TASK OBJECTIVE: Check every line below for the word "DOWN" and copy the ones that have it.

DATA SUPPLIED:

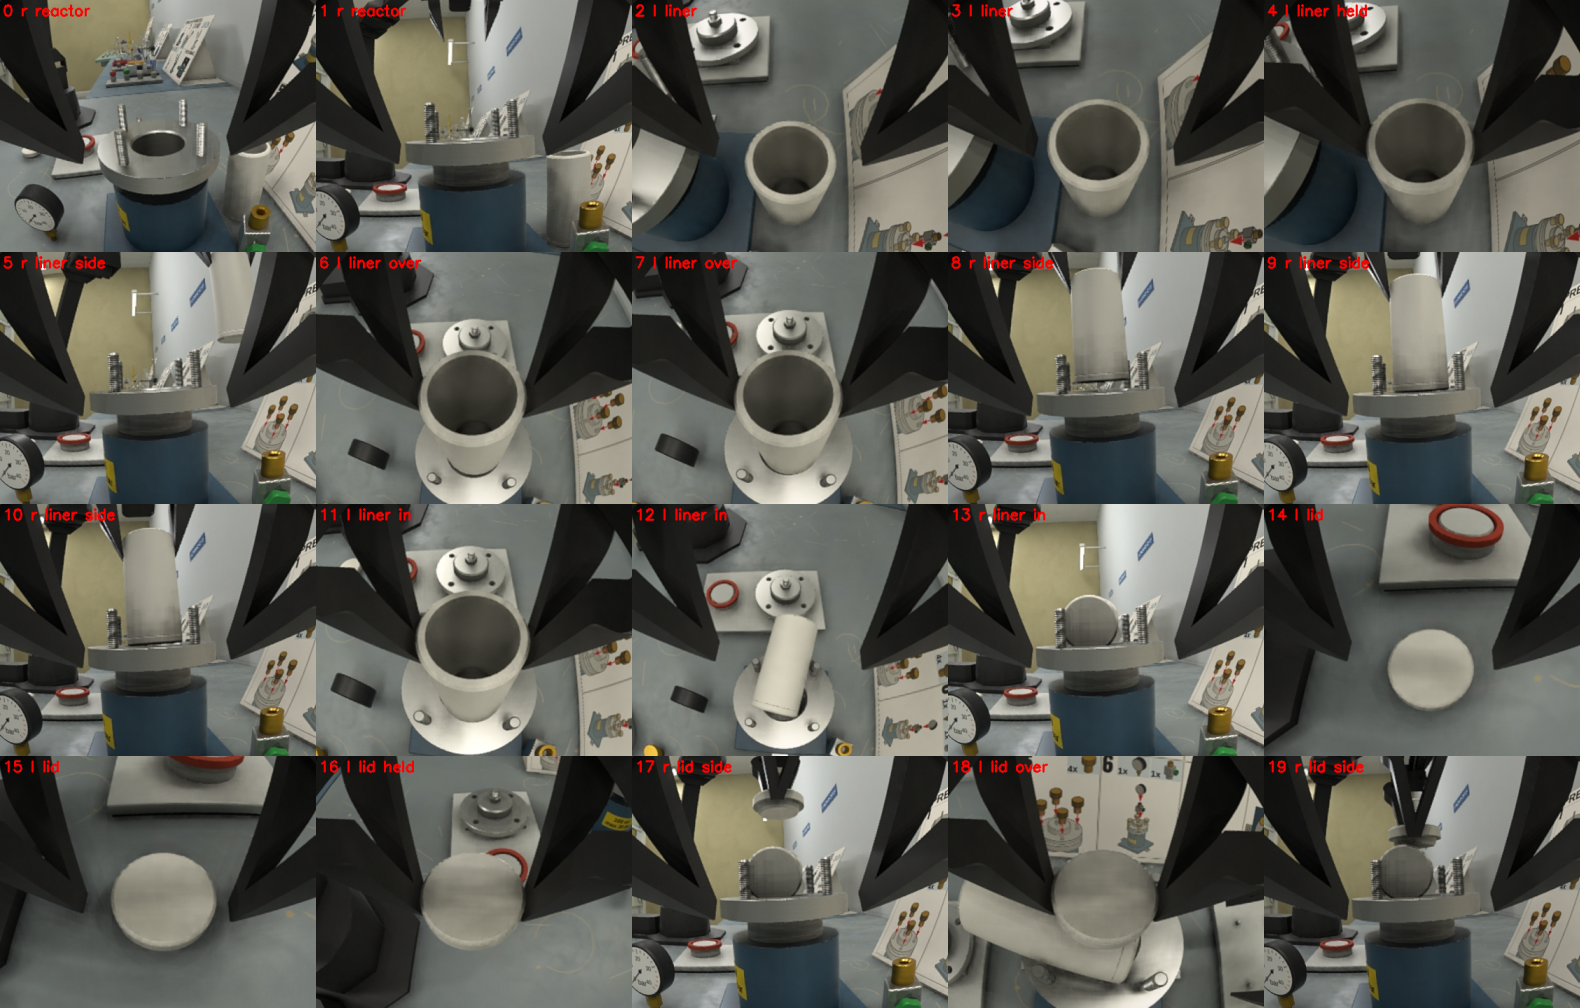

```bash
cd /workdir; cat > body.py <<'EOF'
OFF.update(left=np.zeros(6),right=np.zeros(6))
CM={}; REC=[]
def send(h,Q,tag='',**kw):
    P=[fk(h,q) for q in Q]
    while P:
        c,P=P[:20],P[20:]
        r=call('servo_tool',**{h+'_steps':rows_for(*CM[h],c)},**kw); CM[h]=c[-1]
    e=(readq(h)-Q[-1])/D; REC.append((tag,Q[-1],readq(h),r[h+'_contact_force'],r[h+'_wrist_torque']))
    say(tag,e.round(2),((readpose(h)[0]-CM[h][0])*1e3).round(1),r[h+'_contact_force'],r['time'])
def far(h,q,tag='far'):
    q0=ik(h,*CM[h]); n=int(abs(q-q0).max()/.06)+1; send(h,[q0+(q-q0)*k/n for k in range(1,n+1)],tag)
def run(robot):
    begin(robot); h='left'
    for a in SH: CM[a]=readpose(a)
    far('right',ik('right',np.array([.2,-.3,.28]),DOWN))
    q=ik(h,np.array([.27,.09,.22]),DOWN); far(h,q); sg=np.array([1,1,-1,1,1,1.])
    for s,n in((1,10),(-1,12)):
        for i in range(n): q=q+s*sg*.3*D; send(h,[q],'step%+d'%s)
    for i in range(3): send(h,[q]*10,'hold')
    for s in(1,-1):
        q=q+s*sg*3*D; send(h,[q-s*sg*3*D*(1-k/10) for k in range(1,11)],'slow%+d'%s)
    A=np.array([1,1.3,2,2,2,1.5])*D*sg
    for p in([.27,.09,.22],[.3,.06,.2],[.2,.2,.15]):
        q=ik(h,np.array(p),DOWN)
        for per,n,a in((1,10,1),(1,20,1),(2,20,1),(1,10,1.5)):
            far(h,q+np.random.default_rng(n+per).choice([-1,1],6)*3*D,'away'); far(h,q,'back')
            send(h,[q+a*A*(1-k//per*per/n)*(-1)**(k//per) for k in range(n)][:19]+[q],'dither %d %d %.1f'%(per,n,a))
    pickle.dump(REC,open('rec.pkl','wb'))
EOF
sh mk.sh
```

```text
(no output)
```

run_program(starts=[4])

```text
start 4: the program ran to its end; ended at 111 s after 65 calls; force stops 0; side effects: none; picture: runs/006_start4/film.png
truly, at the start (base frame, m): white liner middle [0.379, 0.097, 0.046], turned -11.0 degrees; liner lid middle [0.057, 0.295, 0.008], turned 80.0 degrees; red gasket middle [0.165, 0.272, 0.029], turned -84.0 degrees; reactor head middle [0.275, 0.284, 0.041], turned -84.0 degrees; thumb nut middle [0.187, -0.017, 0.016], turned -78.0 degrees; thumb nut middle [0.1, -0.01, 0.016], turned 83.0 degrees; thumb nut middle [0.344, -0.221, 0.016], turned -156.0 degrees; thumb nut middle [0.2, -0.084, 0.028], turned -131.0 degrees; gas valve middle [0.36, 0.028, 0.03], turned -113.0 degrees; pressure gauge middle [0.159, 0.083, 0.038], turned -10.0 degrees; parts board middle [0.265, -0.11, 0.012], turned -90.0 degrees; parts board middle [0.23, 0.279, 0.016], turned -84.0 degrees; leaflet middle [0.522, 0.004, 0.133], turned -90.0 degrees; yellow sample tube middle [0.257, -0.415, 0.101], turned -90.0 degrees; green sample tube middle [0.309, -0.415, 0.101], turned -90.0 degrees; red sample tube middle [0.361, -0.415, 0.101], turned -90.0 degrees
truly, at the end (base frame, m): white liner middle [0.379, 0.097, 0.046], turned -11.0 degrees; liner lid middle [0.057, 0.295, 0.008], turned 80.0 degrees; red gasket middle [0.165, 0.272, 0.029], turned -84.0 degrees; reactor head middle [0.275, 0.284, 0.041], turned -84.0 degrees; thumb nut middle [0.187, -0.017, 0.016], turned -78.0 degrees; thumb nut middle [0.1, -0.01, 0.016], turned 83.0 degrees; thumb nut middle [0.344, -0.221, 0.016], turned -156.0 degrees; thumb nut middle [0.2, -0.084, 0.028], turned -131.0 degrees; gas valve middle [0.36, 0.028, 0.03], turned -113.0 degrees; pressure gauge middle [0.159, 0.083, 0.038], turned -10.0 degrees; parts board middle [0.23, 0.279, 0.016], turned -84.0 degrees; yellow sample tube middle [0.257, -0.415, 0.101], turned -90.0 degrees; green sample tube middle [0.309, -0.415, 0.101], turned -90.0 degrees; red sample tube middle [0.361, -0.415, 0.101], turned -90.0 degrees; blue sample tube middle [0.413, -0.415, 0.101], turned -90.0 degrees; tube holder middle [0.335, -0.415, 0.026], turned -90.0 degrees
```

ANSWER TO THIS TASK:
    far('right',ik('right',np.array([.2,-.3,.28]),DOWN))
    q=ik(h,np.array([.27,.09,.22]),DOWN); far(h,q); sg=np.array([1,1,-1,1,1,1.])
        q=ik(h,np.array(p),DOWN)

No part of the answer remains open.